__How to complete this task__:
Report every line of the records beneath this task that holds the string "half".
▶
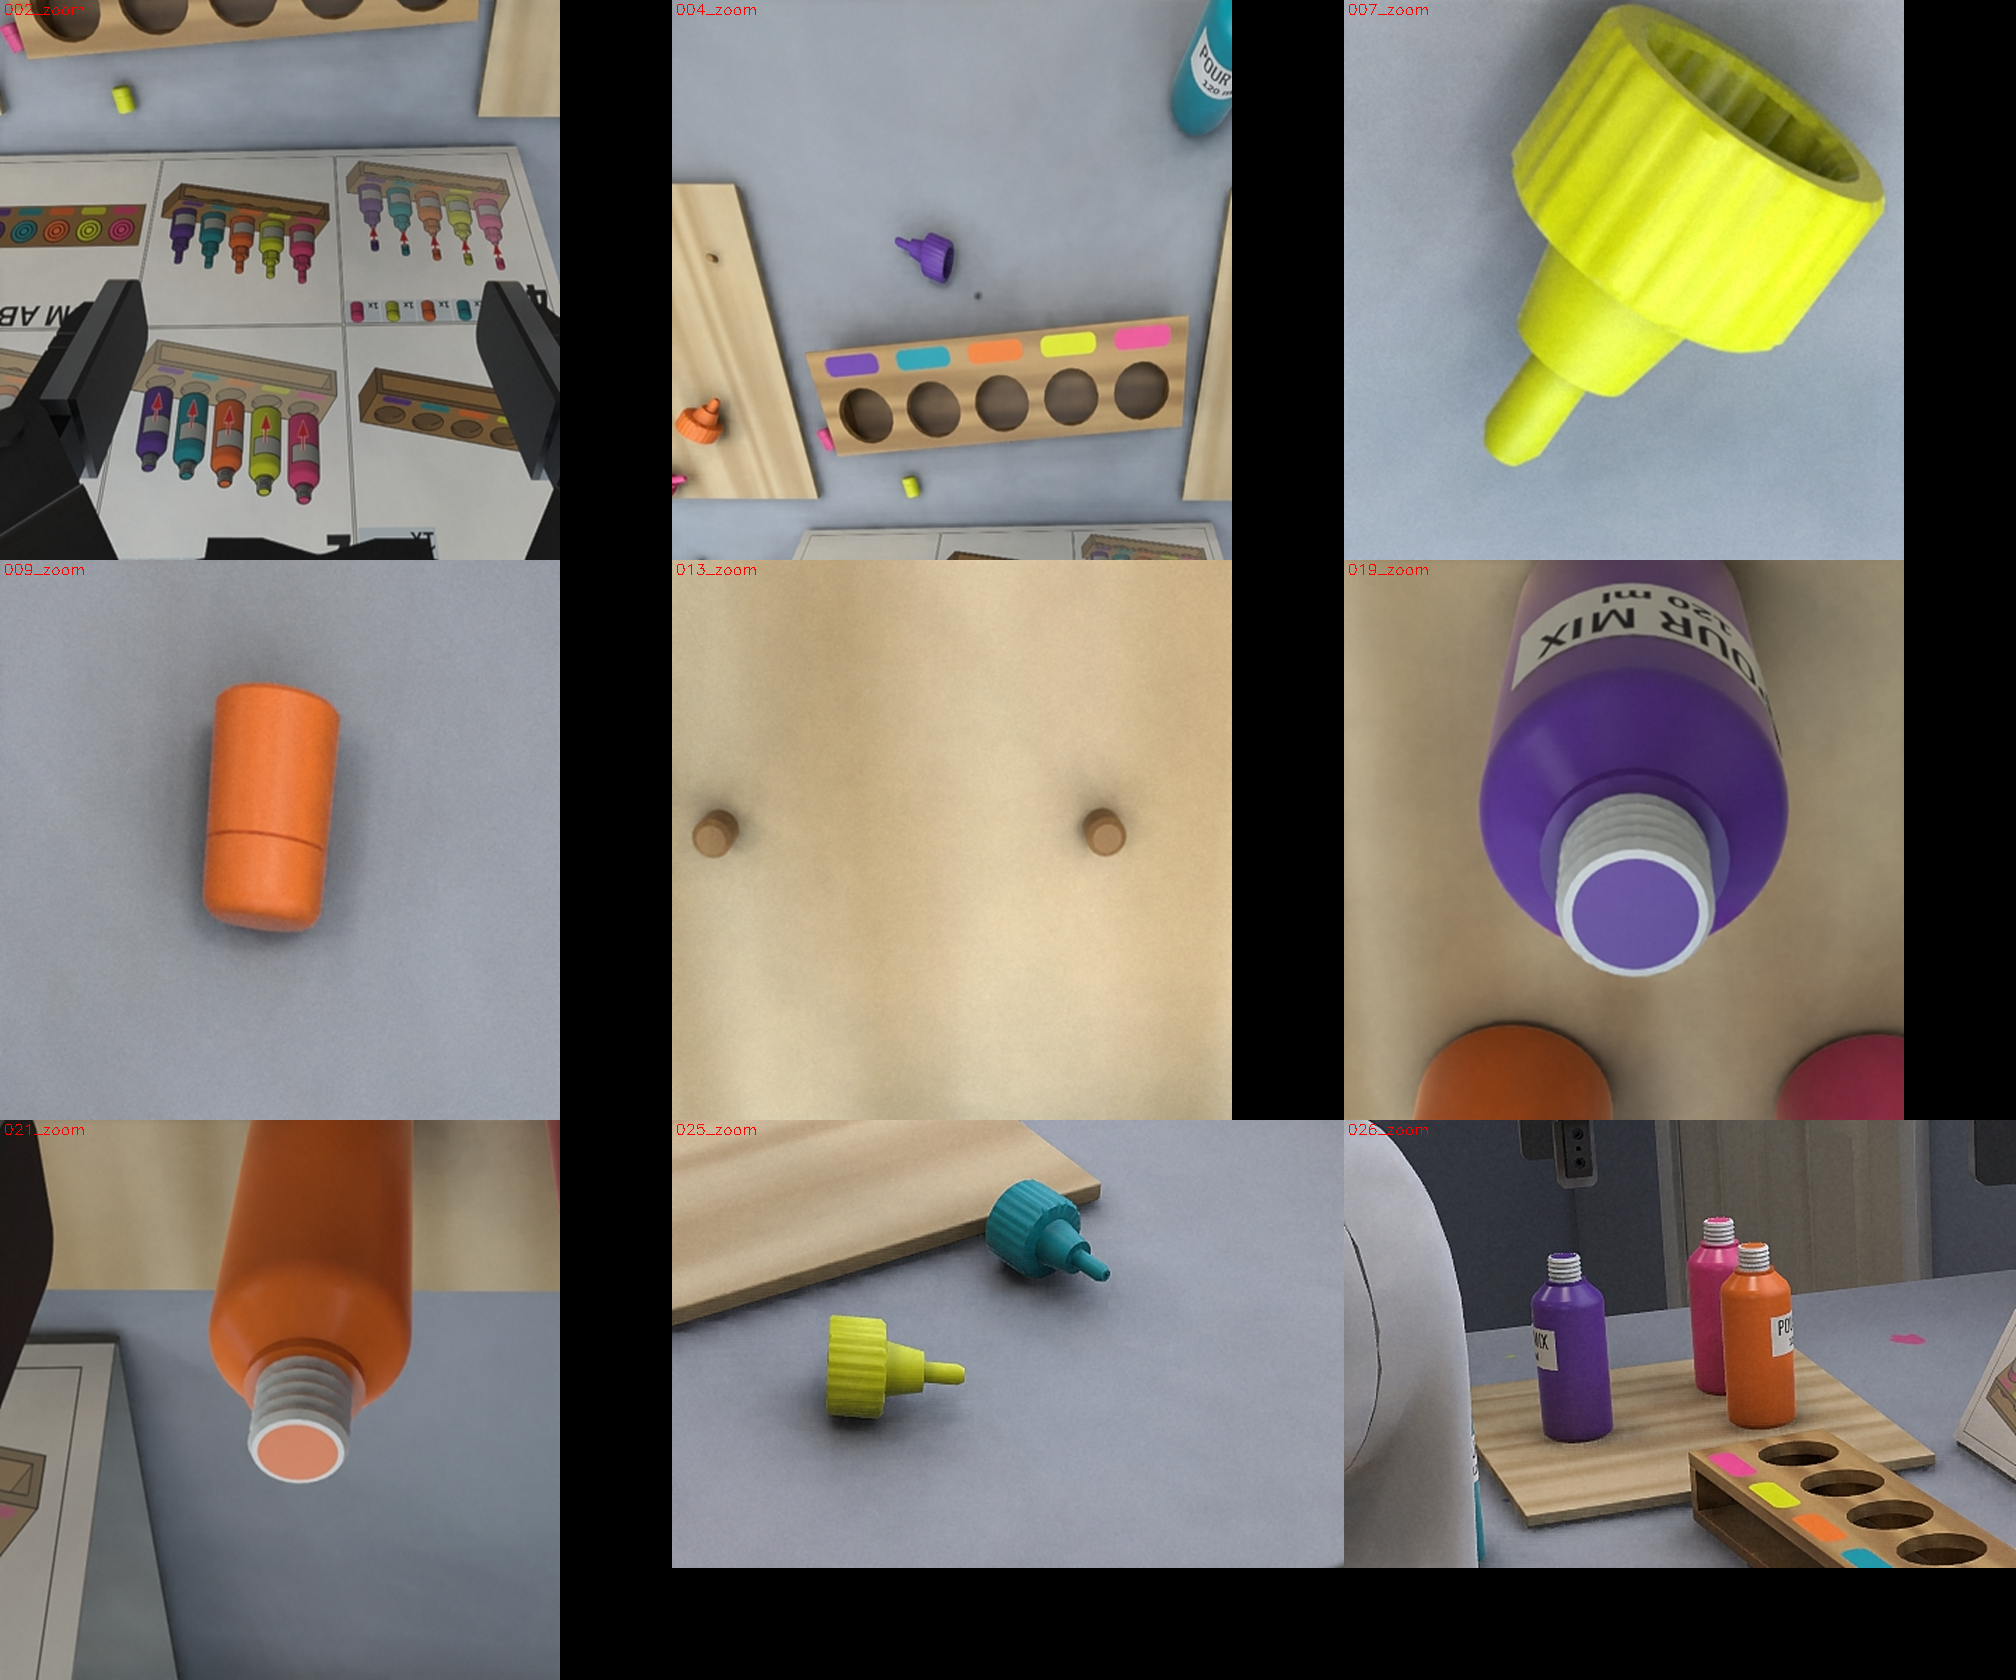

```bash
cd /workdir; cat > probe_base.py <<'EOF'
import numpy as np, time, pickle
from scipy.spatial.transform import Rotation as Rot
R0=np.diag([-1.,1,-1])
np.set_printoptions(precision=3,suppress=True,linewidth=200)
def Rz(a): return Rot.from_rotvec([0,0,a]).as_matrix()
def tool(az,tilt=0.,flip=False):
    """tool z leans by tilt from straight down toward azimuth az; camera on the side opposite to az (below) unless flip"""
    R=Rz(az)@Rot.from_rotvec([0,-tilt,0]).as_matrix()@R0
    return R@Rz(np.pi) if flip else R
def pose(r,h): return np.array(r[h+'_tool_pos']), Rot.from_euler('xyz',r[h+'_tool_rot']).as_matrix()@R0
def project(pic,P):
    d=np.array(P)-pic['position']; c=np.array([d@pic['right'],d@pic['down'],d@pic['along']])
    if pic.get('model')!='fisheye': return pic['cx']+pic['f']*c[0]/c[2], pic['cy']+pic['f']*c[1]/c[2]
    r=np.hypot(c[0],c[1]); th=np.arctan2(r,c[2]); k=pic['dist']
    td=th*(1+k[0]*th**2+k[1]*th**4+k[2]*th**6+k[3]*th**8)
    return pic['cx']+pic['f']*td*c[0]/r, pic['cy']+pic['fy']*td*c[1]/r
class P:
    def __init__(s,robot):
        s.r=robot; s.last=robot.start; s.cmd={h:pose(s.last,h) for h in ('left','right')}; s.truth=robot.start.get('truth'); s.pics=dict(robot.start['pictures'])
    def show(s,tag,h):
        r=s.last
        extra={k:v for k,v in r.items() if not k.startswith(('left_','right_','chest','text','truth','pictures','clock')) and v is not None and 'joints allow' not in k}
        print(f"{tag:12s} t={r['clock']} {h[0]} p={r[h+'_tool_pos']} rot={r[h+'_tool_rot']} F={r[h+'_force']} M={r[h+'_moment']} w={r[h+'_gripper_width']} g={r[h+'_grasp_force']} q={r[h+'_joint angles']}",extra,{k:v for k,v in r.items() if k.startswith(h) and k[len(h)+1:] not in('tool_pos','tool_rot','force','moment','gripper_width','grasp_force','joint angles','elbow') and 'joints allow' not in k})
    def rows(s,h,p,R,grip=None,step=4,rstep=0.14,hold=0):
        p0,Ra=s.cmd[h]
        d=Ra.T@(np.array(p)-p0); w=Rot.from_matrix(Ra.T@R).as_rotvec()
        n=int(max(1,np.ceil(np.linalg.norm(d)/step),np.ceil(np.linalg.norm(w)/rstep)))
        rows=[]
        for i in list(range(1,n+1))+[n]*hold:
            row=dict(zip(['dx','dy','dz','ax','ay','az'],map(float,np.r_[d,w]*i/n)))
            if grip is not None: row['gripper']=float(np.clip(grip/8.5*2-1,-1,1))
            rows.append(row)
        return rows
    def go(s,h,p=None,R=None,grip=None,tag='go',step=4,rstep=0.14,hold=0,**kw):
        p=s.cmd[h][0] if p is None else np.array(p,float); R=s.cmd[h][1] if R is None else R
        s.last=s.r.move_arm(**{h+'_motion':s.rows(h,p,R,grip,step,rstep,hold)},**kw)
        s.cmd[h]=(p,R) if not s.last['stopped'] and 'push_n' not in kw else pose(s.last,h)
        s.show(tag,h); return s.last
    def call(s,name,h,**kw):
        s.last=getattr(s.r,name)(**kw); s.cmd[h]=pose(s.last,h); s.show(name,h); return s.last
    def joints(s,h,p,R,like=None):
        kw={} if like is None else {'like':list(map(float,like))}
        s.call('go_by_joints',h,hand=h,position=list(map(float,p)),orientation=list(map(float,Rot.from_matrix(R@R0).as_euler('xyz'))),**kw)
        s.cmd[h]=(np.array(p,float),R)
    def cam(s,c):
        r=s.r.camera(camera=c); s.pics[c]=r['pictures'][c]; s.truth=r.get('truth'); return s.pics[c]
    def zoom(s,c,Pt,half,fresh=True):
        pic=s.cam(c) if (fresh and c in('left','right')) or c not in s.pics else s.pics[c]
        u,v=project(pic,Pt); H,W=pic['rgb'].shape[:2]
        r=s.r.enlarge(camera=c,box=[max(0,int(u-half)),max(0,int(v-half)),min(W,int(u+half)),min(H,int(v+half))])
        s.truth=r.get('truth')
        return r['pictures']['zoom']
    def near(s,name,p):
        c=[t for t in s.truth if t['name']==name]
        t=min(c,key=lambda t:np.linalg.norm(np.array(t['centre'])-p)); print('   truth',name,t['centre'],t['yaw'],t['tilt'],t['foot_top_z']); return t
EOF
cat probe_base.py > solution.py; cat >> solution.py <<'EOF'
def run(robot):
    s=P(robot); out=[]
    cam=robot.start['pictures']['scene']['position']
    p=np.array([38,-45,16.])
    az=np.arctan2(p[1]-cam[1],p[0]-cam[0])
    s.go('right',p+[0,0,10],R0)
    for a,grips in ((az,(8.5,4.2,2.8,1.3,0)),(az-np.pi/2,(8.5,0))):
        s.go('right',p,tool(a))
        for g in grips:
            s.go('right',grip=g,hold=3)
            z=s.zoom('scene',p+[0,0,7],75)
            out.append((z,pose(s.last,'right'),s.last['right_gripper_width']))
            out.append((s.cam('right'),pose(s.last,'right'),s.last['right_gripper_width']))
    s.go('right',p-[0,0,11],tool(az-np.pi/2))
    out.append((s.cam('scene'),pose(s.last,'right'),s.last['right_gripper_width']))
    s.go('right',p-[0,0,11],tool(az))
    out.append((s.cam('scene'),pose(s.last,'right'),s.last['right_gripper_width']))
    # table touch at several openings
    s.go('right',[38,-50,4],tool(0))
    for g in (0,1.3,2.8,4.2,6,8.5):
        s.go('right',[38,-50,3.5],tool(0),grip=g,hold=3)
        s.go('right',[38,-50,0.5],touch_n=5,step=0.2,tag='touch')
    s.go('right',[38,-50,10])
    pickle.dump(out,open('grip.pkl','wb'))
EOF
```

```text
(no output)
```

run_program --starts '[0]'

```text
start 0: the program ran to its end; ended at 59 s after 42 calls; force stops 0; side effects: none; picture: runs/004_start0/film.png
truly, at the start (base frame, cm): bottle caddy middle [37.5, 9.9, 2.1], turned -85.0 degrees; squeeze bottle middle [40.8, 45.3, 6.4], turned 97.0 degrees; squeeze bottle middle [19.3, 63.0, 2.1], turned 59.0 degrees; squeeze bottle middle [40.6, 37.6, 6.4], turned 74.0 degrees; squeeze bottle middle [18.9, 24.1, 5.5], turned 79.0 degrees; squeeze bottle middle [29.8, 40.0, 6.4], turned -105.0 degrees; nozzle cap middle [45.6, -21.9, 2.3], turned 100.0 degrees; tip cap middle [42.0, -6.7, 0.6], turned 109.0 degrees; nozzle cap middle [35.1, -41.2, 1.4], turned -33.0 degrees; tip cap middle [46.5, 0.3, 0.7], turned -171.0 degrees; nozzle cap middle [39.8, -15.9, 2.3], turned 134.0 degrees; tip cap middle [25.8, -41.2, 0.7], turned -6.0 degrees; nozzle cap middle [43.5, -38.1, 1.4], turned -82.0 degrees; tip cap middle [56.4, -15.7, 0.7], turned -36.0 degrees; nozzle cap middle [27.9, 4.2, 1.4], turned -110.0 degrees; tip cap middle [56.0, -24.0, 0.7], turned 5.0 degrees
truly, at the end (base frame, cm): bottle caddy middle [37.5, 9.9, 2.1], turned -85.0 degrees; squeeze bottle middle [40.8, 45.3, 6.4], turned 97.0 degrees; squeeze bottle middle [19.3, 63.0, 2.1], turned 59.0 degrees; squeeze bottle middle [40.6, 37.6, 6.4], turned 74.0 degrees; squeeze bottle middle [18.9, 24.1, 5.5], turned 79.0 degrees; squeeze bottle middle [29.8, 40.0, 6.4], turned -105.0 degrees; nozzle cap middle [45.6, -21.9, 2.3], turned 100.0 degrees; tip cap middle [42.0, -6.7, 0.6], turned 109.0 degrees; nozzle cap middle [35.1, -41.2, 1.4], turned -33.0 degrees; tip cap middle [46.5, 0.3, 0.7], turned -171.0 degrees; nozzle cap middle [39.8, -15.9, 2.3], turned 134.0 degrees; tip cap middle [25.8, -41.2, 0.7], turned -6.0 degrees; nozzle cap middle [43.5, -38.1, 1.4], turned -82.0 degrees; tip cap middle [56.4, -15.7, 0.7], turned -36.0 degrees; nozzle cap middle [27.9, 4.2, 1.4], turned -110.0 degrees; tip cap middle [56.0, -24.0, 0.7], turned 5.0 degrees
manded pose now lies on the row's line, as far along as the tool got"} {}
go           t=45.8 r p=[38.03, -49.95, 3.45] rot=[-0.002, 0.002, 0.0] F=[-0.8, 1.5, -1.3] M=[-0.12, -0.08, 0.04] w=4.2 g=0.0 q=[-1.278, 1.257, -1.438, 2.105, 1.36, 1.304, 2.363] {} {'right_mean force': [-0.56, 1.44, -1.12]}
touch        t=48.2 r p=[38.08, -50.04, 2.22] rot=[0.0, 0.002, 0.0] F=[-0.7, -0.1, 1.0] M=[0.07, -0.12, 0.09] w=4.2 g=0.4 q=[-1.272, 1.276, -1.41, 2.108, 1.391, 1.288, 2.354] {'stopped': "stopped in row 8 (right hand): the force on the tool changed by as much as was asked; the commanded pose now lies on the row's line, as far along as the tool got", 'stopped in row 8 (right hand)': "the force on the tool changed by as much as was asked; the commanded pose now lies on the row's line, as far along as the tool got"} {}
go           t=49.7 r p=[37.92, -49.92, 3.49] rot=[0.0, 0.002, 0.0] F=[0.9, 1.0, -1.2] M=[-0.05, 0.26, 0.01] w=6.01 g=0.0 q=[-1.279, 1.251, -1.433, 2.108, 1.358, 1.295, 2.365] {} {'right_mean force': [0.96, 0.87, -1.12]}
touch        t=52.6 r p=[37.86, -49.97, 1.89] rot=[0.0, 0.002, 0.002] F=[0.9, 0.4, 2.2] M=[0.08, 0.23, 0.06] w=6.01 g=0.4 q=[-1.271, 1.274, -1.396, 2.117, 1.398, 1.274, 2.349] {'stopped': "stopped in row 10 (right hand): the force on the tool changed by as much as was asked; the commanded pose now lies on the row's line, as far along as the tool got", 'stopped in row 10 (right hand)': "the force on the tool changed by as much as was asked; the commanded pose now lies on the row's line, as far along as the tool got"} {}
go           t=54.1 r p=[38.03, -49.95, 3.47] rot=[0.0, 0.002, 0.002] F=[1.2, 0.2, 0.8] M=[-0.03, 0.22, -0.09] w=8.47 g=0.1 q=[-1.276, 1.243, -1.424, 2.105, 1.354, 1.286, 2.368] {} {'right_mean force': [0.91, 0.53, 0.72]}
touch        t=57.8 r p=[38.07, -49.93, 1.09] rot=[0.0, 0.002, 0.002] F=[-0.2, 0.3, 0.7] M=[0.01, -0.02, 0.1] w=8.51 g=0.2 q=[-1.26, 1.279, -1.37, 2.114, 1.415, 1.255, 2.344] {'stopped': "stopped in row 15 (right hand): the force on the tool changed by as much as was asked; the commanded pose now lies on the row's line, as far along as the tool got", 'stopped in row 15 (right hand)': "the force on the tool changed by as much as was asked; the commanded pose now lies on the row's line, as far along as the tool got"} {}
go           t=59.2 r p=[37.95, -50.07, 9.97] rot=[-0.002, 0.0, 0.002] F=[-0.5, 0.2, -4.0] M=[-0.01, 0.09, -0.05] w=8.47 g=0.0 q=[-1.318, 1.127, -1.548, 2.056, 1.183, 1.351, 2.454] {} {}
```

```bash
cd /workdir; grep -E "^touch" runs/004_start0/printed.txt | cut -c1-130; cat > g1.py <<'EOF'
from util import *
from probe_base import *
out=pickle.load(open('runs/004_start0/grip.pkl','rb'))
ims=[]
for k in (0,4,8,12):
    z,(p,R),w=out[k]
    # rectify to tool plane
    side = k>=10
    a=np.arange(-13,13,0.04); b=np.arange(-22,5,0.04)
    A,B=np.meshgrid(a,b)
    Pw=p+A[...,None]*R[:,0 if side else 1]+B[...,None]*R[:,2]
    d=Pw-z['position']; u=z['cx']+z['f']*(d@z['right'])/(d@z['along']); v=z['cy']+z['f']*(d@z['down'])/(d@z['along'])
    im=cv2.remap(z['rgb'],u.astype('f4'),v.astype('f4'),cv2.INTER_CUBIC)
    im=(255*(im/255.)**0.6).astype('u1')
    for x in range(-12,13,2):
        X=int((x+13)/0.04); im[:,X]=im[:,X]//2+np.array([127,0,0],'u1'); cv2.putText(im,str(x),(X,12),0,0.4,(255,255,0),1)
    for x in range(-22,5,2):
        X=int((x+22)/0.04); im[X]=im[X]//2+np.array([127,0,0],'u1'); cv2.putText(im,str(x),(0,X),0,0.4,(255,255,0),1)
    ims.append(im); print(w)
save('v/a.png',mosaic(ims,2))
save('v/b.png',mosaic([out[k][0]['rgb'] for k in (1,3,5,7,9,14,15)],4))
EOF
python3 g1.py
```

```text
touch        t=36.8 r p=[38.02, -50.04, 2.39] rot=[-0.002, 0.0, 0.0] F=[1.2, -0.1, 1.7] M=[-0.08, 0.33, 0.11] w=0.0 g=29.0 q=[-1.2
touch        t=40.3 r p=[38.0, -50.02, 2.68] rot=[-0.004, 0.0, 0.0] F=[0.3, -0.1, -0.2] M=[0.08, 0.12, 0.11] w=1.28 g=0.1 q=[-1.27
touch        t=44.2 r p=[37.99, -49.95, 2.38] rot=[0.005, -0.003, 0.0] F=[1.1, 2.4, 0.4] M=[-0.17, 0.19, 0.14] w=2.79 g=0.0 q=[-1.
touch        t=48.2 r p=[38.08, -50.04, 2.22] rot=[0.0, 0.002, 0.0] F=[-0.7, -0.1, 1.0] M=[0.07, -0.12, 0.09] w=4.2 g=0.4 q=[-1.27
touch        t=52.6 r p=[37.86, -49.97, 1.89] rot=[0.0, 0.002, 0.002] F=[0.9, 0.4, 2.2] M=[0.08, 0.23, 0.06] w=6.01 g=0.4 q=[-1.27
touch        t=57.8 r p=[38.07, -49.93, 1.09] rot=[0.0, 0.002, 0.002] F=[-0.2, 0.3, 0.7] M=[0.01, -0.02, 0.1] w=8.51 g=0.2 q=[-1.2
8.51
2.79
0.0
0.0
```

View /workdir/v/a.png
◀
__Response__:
    def zoom(s,c,Pt,half,fresh=True):
        r=s.r.enlarge(camera=c,box=[max(0,int(u-half)),max(0,int(v-half)),min(W,int(u+half)),min(H,int(v+half))])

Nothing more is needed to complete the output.